Misconception 5: A Unique Constraint Prevents Duplicate Inserts

The unique constraint guarantees database‑level uniqueness, but concurrent application checks can still pass simultaneously, leading to duplicate attempts that are resolved by the constraint. Use the constraint as a safety net, not as the sole prevention method.

Summary

MySQL deadlock troubleshooting hinges on three pillars:

Read and interpret the deadlock log. Enable innodb_print_all_deadlocks to capture detailed logs, then focus on the HOLDS THE LOCK(S) and WAITING FOR THIS LOCK TO BE GRANTED sections to identify the conflicting resources.

Understand InnoDB’s lock mechanisms. Recognise how Next‑Key locks, gap locks, and row locks behave under REPEATABLE READ, and why range queries or unique‑index checks can cause circular waits.

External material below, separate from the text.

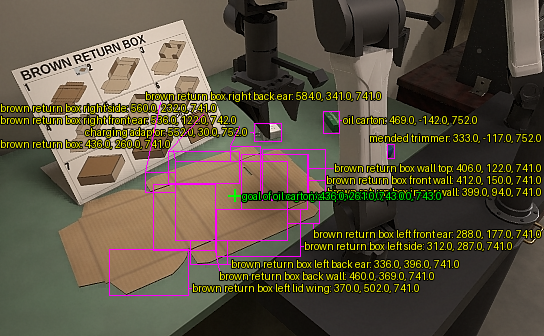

Optimize both business logic and SQL. Application‑level distributed locks, message queues, optimistic locking, proper indexing, and aligned SQL ordering often yield greater reductions in deadlock frequency than pure SQL rewrites.

Never rely on a database restart to “fix” deadlocks; it merely masks the symptom. By systematically analysing logs, adjusting lock settings, and applying the remediation patterns above, you can keep deadlock rates within an acceptable range and ensure graceful handling (retry or idempotent operations) when they do occur.